Thursday, October 2, 2014

On Being Divorced -- part 4

{If you have missed previous posts included in this series of On Being Divorced, you can find them by clicking here.  Blessings!}

God's Mercies are New Every Morning.

Lamentations 3:22-23 "It is of the LORD'S mercies that we are not consumed, because his compassions fail not. They are new every morning: great is thy faithfulness."


There's a promise to hang onto if I ever heard one.

Now, I'm not saying that mornings were easy -- far from it.  Many mornings I awoke with my stomach plummeting to my feet.  In fact, waking up was so painful that I hated to go to bed because I knew what would happen upon waking.  I usually stayed up so late that I only went to bed because I couldn't keep my eyes open any longer and I didn't want my children to wonder why mom never slept in her bed anymore.

Unfortunately, staying up late wreaks havoc with all your circadian rhythms, metabolism, the body's ability to heal . . . Of course, usually things look worse at night when you are all alone, with no one to pick you up off the floor (or the ceiling) or up and out of the shower you've been crying under for three hours. 

I'm just sayin'.  And I'm not exaggerating.

A-hem.

Life got easier when I plowed through the initial shock of waking up and began to focus on the blessings in my life.  Did it make the piles of paperwork go away? No.  But I could face the piles with a renewed strength.  Did it keep me from constantly reliving the day he informed me he wanted a divorce?  Yeah, um, not even a little.  Did it make comforting my crying children any easier? Yes, it did actually, because I could help them refocus too.

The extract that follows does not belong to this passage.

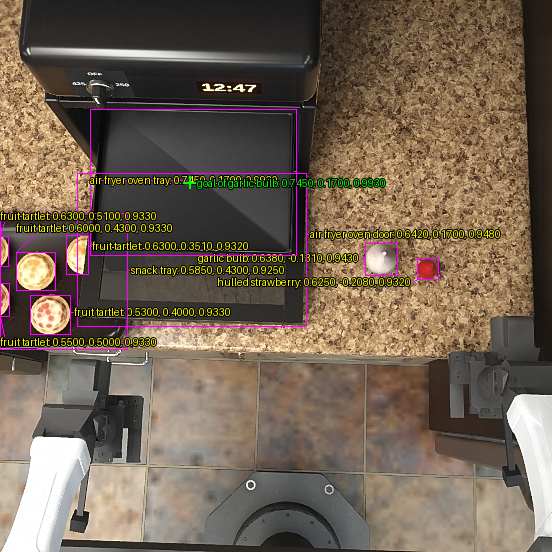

Knowing that God had faithfully carried me to that point, reaffirmed my belief that He would give me whatever I needed to get through the day.  I didn't always do it prettily or gracefully or without mistakes, but sometimes just surviving is good enough for that day.  May I say that again?

Sometimes, just surviving the day, is okay.

Time Does Not Heal All Wounds

It'd be nice.  Makes less work for us.  But it just ain't so.  You may scab over, stop sobbing and be able to talk about your divorce without wanting to punch the nearest wall, but that doesn't mean you are healed.  Anger and bitterness still need to be confronted, analyzed and then put away in order to move through grieving process.  The depression and bargaining steps still need to be waded through before you reach a modicum of acceptance.  Take the opportunity to learn what you can during each step so you can assimilate it and move forward.  That may have sounded trite, but believe me I know it's not -- I earned every bit of that myself. 

There will be days you feel you have been hurled back to square one.  It won't really be square one, but it will feel like it.  You will have dealt with anger and then something pops up and before you know it: up rears the ugly, green head once again.  Two steps forward, one step back.

Wash, rinse, repeat.

 I remember praying for just one day that wouldn't be steeped in frustration.  It was a long time coming, but it did reach me.  Some days I prayed to get through the next hour without thinking of my former husband.  After that happened, I prayed for an afternoon without thinking of him.  And on and on it went.  As soon as I hurtled over one small obstacle, I started praying for the next.  Usually, my prayers consisted of one word:  "Jesus."  And I prayed it a lot.  Multiple times a day, whispering His name and knowing He heard me.  He knew my heart's cry better than I could ever express it anyway.

I would have a great day and the next three would be horrific.  Then I was able to string two good days together and then three.  It is possible.  It's not easy.  It will feel like your life-strength is draining away from you, but you can do it.

So, if time doesn't heal the wounds, what does?  One answer:  Only God can truly heal.  If you've been through a divorce or are going through one now, the healing that occurs is because of Him -- whether you acknowledge it or not.  Take it from someone who's tried it both ways:  Acknowledging it is a much better way to live.

Yes, we were created strong and resilient, but we were never created to have to endure these kinds of hardships.  What God created in those seven days were perfect, complete, without blemish.  But sin wheedled it's way in, causing us to have to go through much more than we were meant to go through.  Divorce is not what He wants for us.  But He is sovereign enough and good enough and loving enough to make good come from our heart break. 

I can't promise that your former spouse will one day do a 180*.  But good can come out of your situation.  You might have to practice looking for it.  And then again, you may be so tuned into God that you recognize His love as it pours down upon you.  Let it rain, baby.

Let It Rain!

His mercies are new every morning and His compassions do not fail.  He is in the mending hearts business.  In fact, it's His main business, if we get right down to it.